Friday, 21 October 2016

Psychopathology as a career

On 13th October of this year, Ricordi published a press notice, referring to an interview in Die Zeit with composer Georg Friedrich Haas, in which he reveals the difficulties he had with emancipating from his nazi youth: 

Earlier, Haas had revealed to the world that he had finally wholeheartedly accepted his psychopathological sexuality: 

If one would still doubt, in spite of the overwhelming evidence in modernism itself, that the movement was born from trauma and psychopathological conditions, Haas' revelations - so wholeheartedly shared with the world - are another proof of the sickness that is at the heart of the wish, to delete the entire dimension of musical communication and psychology, and to concentrate upon the pure sonic material.

Does Haas' work express morbidity? Or does it merely represent it, like Tracey Emin's bed does not express sordid life experience but merely represents it? Haas explores the properties of pure sound:

These are sonic variations, and they are, to some extent, stylized. But how interesting is that in itself? How much information (intellectual, aural, emotional, aesthetic) does it offer? Enough to ask for the listener's time and attention? If you don't expect music, but the changing shades of colours in pure sound, it may be interesting for a while.

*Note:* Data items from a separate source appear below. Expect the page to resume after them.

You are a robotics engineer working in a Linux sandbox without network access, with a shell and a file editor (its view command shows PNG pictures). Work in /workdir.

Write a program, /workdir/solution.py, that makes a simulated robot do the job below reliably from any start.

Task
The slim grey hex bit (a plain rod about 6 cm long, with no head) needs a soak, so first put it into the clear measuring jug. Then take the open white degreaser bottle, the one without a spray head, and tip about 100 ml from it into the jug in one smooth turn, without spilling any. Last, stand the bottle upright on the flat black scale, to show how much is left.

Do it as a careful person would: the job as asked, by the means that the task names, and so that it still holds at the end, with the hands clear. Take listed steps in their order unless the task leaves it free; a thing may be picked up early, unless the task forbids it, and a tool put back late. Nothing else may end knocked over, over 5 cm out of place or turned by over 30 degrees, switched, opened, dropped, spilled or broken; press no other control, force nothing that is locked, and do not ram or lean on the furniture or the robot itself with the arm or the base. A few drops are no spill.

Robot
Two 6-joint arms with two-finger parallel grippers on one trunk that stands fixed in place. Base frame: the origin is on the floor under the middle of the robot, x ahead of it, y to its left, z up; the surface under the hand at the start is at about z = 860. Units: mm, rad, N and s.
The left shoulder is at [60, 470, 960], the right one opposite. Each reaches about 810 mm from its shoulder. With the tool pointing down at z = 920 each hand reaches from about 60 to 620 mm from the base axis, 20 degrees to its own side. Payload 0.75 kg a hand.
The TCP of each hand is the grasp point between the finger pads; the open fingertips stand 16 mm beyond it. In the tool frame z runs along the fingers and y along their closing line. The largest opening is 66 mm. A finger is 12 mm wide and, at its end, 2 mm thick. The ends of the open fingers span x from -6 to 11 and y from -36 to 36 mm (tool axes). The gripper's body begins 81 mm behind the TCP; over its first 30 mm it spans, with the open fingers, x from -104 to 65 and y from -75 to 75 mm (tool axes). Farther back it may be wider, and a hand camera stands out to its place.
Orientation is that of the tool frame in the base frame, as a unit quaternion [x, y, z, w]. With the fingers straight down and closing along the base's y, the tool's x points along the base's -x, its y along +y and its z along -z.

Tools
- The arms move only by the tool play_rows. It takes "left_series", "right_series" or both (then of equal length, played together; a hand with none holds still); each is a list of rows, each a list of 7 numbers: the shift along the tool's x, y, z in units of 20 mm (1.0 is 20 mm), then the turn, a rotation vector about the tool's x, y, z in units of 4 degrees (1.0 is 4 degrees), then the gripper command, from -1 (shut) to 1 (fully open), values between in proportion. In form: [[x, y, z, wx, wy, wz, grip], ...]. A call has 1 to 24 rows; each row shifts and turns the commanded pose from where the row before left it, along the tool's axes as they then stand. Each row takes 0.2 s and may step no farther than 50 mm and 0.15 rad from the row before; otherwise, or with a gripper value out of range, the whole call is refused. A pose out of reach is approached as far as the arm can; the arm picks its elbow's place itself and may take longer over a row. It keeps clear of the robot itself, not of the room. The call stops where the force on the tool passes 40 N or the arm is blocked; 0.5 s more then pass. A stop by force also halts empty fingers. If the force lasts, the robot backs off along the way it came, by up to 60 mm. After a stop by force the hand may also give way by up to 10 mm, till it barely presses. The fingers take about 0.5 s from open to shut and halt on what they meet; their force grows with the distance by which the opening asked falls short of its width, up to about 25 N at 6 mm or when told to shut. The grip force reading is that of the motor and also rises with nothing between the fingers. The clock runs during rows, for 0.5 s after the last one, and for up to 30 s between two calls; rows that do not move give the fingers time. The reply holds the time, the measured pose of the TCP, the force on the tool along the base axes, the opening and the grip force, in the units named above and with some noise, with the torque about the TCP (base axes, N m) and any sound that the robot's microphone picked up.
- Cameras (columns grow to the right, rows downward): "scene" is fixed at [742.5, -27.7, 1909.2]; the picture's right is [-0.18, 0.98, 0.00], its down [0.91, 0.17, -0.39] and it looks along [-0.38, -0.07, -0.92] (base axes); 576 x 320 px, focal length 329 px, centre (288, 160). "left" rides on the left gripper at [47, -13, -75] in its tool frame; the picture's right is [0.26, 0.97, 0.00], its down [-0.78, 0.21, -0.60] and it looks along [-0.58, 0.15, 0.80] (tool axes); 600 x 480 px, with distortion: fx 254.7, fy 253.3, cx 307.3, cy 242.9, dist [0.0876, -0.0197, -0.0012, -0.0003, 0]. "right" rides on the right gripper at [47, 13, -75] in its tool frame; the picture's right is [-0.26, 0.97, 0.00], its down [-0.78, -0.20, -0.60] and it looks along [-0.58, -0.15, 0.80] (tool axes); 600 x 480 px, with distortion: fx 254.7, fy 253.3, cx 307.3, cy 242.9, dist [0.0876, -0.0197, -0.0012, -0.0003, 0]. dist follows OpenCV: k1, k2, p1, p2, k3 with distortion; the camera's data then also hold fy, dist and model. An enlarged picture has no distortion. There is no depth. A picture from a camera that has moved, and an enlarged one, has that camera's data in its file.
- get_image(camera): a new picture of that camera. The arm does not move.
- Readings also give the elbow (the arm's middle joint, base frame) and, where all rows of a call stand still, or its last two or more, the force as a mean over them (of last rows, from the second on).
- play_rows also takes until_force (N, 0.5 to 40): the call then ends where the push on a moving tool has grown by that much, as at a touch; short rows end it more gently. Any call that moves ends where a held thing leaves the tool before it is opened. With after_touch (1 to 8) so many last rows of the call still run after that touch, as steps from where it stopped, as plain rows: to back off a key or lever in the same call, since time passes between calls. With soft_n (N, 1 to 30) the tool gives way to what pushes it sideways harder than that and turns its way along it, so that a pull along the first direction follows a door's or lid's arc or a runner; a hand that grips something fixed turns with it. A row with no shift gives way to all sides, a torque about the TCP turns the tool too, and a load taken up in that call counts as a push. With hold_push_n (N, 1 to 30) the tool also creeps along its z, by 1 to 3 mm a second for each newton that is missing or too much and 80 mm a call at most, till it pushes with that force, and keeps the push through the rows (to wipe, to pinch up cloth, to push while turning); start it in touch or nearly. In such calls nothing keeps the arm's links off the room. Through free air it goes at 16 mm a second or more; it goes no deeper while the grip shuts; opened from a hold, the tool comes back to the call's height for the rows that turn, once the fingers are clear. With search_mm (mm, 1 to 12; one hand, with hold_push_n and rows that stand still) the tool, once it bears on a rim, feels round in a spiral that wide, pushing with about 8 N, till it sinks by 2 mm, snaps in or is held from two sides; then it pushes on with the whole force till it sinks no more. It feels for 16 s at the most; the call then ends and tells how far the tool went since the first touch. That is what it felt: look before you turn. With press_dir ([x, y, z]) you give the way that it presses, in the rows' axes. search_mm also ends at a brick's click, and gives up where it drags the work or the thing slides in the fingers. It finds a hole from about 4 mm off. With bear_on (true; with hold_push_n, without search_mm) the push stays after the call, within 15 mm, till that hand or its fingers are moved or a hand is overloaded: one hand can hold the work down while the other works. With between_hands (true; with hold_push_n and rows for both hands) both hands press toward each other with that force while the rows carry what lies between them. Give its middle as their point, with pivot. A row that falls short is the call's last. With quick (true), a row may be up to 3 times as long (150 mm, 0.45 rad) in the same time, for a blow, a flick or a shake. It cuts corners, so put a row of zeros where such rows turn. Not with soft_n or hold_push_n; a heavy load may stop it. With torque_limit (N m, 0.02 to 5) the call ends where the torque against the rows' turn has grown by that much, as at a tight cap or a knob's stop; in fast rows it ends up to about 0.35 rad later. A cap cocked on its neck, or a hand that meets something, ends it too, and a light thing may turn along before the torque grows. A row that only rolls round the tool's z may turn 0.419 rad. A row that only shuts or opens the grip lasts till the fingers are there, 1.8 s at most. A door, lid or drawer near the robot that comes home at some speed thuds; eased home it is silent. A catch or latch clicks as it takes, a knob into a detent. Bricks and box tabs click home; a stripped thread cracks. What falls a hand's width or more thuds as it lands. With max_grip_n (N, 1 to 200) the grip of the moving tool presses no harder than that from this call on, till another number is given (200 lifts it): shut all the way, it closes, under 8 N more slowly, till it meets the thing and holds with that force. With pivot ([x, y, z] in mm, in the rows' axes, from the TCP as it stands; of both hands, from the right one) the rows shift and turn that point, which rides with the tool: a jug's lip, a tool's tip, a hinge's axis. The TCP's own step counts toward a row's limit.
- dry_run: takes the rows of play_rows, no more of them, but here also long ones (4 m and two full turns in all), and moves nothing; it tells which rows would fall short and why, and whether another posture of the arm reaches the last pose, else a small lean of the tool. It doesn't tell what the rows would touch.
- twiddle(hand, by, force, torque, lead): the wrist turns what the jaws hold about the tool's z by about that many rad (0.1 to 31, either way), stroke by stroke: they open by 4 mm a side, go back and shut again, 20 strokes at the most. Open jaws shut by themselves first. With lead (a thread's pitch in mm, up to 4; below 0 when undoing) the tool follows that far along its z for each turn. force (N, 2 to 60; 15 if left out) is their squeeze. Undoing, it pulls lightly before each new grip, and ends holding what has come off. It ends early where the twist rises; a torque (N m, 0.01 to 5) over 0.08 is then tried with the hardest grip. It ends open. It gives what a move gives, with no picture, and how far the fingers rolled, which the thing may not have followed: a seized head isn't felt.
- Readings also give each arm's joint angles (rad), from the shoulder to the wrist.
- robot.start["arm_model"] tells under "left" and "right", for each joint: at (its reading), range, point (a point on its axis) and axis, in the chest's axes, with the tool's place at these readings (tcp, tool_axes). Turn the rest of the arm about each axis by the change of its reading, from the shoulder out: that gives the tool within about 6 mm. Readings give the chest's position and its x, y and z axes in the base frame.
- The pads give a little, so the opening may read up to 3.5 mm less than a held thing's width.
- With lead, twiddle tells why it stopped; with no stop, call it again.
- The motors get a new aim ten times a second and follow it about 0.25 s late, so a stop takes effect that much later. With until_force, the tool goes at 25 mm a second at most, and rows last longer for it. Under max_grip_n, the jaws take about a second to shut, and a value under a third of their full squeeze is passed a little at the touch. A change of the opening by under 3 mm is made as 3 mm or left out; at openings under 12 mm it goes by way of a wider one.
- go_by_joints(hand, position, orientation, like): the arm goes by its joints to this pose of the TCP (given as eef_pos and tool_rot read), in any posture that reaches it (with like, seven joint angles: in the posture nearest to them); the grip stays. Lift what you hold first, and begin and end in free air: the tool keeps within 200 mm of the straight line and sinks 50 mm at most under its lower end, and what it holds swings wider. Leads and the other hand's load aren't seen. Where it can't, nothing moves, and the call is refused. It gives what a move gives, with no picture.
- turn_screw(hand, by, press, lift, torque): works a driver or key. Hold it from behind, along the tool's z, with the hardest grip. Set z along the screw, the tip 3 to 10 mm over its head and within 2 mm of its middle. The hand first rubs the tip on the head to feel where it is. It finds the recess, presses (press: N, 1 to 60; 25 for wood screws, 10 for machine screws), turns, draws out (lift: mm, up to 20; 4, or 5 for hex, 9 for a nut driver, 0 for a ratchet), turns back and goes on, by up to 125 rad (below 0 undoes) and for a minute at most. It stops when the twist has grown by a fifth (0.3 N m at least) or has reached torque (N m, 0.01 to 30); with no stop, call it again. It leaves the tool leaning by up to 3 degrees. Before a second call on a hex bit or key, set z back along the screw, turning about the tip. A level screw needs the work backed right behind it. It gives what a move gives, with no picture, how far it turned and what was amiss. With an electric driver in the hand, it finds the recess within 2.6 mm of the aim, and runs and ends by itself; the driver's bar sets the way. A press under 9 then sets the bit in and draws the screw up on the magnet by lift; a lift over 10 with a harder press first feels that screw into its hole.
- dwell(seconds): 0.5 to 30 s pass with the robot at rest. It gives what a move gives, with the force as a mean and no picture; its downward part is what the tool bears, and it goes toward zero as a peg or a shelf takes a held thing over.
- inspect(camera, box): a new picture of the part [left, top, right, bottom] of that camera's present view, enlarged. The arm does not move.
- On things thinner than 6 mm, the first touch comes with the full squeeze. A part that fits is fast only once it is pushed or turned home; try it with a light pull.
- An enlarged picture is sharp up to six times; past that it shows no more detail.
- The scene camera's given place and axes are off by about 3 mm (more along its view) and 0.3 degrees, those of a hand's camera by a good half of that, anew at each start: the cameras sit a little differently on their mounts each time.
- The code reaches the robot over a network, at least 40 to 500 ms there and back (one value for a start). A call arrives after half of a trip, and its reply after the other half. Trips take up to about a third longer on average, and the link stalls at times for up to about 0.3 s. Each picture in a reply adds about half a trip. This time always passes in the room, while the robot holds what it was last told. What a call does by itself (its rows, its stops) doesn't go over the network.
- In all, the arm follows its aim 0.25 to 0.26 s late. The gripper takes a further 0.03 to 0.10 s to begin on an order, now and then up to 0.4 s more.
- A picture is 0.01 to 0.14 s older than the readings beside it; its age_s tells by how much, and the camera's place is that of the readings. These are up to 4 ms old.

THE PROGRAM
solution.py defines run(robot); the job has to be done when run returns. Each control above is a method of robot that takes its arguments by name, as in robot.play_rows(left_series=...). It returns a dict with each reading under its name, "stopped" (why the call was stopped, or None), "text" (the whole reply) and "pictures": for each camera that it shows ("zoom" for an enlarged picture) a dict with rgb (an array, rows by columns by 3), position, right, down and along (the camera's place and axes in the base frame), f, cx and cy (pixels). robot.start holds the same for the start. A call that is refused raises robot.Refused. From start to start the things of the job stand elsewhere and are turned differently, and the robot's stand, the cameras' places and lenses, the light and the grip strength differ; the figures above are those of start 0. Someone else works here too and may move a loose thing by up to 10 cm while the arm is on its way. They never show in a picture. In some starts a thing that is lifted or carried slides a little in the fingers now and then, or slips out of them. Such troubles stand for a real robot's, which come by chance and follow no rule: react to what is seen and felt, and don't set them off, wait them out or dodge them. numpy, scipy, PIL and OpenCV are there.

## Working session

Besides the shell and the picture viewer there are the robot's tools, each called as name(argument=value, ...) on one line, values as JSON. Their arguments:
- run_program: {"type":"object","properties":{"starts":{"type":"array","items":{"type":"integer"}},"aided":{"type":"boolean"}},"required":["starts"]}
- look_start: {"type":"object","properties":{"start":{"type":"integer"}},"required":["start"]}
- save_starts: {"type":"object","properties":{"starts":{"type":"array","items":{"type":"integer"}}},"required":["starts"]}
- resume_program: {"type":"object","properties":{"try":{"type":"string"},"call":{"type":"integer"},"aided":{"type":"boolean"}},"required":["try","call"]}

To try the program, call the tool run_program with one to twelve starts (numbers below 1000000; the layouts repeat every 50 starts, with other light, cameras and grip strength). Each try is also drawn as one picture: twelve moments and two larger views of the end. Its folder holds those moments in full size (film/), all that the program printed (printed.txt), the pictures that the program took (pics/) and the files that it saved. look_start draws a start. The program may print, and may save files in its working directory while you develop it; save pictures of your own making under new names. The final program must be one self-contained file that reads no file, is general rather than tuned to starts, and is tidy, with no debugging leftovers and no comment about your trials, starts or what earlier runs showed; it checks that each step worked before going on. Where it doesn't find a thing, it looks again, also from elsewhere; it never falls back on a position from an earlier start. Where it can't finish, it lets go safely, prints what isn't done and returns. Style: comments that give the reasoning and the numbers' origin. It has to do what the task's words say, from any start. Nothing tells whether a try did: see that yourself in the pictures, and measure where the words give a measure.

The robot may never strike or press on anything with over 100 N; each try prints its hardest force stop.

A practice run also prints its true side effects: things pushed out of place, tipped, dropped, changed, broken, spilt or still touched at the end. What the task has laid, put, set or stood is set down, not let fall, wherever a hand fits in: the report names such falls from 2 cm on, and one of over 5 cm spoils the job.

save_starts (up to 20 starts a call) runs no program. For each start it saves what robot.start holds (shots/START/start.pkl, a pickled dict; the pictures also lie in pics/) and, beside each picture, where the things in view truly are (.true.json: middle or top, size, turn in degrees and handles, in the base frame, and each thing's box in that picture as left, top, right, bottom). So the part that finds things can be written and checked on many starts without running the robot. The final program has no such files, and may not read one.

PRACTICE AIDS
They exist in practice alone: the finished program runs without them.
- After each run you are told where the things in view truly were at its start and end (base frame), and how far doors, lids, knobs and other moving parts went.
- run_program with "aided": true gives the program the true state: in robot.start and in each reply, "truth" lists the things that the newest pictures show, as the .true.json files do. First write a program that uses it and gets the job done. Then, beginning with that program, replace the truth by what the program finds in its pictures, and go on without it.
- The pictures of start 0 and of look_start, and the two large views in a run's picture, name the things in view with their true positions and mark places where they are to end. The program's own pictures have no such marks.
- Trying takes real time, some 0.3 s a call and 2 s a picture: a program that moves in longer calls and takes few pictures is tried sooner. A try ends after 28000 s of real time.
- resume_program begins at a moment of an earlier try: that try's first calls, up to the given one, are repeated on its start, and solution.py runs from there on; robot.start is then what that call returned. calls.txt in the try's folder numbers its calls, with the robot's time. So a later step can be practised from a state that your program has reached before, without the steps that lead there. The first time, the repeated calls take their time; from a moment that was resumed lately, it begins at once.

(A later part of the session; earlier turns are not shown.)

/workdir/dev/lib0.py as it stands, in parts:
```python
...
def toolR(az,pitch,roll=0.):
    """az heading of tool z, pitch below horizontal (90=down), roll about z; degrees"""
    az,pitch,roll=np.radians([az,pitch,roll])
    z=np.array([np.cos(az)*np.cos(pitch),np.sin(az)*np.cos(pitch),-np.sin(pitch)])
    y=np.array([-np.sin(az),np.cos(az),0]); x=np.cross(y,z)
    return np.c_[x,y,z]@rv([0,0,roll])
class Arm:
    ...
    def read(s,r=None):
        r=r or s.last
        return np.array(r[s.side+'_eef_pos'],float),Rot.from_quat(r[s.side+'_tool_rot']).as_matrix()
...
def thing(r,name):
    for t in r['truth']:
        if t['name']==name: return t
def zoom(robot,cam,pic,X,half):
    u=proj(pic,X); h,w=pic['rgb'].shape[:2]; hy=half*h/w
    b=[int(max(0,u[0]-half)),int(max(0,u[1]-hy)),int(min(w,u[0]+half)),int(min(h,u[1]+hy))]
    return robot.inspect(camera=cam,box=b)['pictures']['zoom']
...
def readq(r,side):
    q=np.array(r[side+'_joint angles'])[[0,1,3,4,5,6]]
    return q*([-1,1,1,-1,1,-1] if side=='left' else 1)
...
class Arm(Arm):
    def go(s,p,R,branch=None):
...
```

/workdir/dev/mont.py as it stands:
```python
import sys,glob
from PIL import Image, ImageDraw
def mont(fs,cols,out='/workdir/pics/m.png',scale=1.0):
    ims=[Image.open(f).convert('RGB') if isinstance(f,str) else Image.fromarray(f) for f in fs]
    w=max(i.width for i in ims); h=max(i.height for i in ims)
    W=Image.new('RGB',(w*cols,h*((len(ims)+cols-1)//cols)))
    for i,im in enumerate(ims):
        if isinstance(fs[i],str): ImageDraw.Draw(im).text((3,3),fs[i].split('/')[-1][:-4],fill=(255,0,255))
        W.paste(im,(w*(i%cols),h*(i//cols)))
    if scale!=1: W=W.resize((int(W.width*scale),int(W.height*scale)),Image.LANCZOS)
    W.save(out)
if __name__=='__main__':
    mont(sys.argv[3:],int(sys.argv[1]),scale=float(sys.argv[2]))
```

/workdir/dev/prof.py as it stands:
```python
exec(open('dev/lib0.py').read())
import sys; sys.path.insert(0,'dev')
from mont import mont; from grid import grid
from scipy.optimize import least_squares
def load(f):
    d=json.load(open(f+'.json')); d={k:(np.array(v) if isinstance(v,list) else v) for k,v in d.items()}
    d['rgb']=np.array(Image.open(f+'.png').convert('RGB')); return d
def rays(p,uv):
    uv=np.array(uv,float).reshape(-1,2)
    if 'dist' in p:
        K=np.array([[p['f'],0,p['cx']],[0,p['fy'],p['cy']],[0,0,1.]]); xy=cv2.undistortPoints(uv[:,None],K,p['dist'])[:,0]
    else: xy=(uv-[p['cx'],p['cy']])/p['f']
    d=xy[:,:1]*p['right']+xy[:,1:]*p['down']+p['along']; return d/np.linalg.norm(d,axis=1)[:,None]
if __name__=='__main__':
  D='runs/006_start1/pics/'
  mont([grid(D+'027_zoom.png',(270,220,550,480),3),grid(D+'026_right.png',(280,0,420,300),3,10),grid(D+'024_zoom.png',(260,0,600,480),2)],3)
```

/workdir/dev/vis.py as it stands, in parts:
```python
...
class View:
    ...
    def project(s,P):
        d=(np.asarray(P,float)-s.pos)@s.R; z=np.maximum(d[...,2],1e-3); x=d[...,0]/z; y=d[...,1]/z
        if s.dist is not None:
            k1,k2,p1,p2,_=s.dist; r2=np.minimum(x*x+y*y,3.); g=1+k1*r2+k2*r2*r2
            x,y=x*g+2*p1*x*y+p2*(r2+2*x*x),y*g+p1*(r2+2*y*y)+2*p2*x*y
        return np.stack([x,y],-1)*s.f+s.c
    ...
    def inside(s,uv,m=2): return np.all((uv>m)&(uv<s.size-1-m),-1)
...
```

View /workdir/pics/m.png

Haas experienced the work of John Cage as a liberation from 'order', which he (Haas) clearly understood as 'suppression'. If you think the concept of order is merely restricting you, the last thing you should comtemplate is to become an artist. Cage wanted to exclude human intervention from music and the liberation of sound  as an aesthetic phenomenon in itself, not needing artistic manipulation. The result is not music, of course, which is an art form, and all art forms are results of human aesthetic manipulations of their material, and as such carry psychic and aesthetic content. Cage never understood what art is, let alone what music is. I can only consider Haas as an incredibly naive and damaged person without understanding of art, music, and of civil society - so, perfectly suited for a career in the modern music scene.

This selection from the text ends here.